In the PowerPoint presentation on Damacore DC18N it states that a new manufacturing process was developed for “centering the core.” In san-mai damascus keeping the core steel centered and even is difficult and when poorly done it results in uneven pattern distribution in finished blades. In the available photos of knives made with DC18N it does indeed appear that the core steel is well-centered.

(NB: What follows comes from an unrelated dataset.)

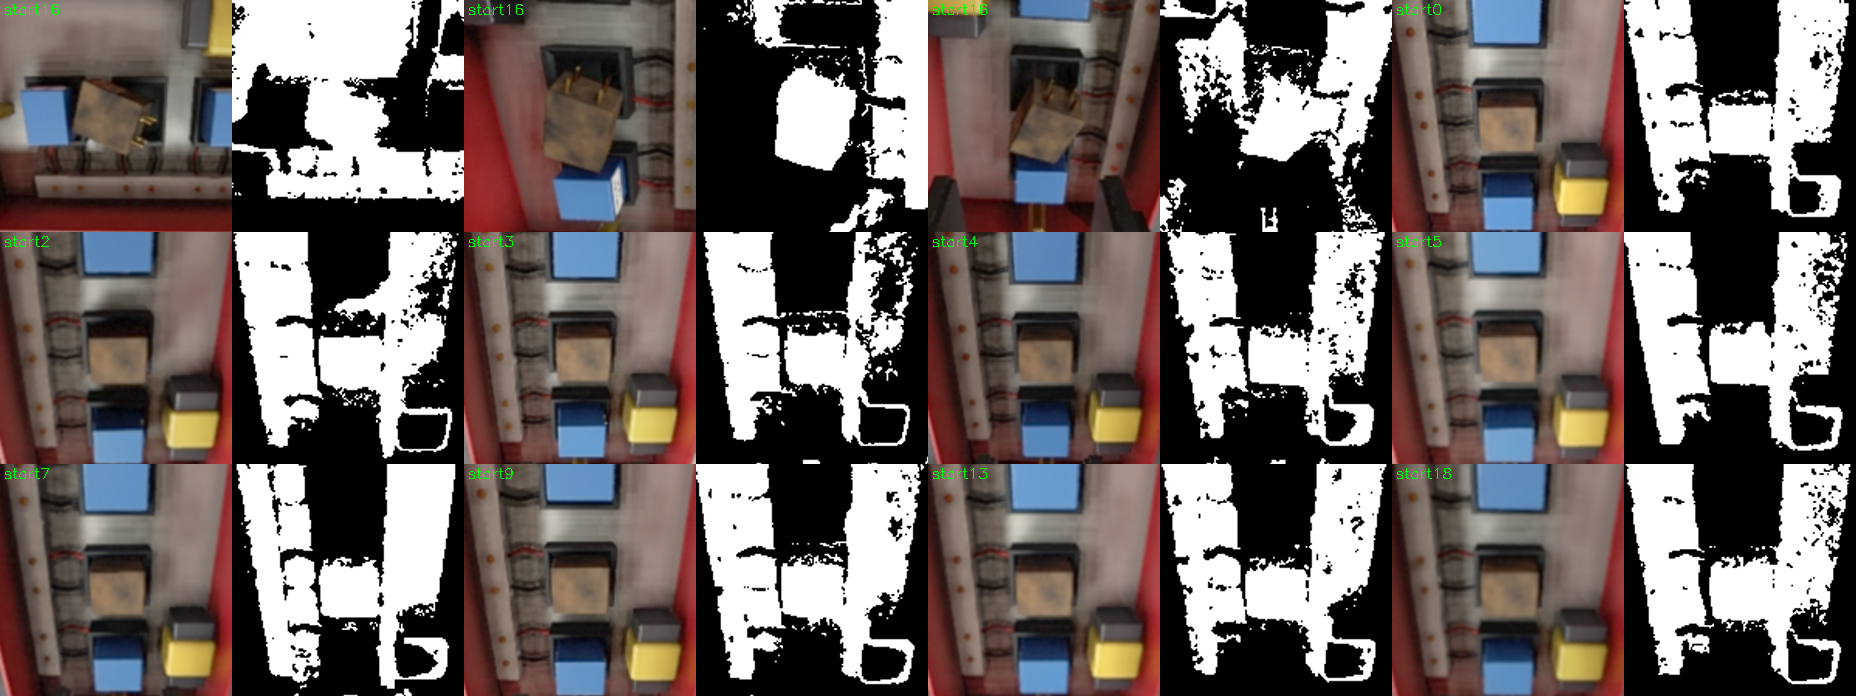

Using their standard mix of RWL34 and PMC27 means that they can use steel they already own and are familiar with. It also means that current customers of Damasteel can use the same etching procedure they already use for the standard Damasteel product. The use of the N11X core provides superior slicing edge retention, while retaining similar hardness and toughness. In other ways the choice of RWL34/PMC27 is odd. For one thing, a major benefit of using nitrogen-alloyed steel is the superior corrosion resistance. However, RWL34 and PMC27 are not known for having particularly great corrosion resistance. Therefore they have laminated a core steel known for its very high corrosion resistance with steels that are more susceptible to corrosion. Meaning that pitting or rusting of the damascus sides may occur if the steel is used in corrosive environments where N11X excels. Perhaps one might argue that people are not generally using knives with expensive Damascus steel in seawater. It would be a little more exciting to see Damasteel use high corrosion resistance steels for the damascus sides or even a mix with all nitrogen-alloyed steels. 

This image from [13]

Summary

Damacore DC18N is an interesting product in that it is using a relatively high wear resistance core steel with san-mai damascus sides. This is not the first occurrence of damascus steel laminated over a wear resistant core steel, but perhaps the first Damascus product to use a high-nitrogen steel in the core. The N11X core provides superior slicing edge retention to RWL34/PMC27, superior corrosion resistance (at least at the edge), while retaining similar toughness and hardness. The use of the standard RWL34/PMC27 mix for the san-mai sides means that current Damasteel customers can use the steel with little change to their heat treatment and etching process. I do think the product would be more intriguing if they had used steels for the Damascus sides with higher corrosion resistance, particularly if every steel was produced with nitrogen alloying. Overall the new Damacore DC18N looks like a good steel for those looking for a stainless damascus san-mai product with a high performing core steel.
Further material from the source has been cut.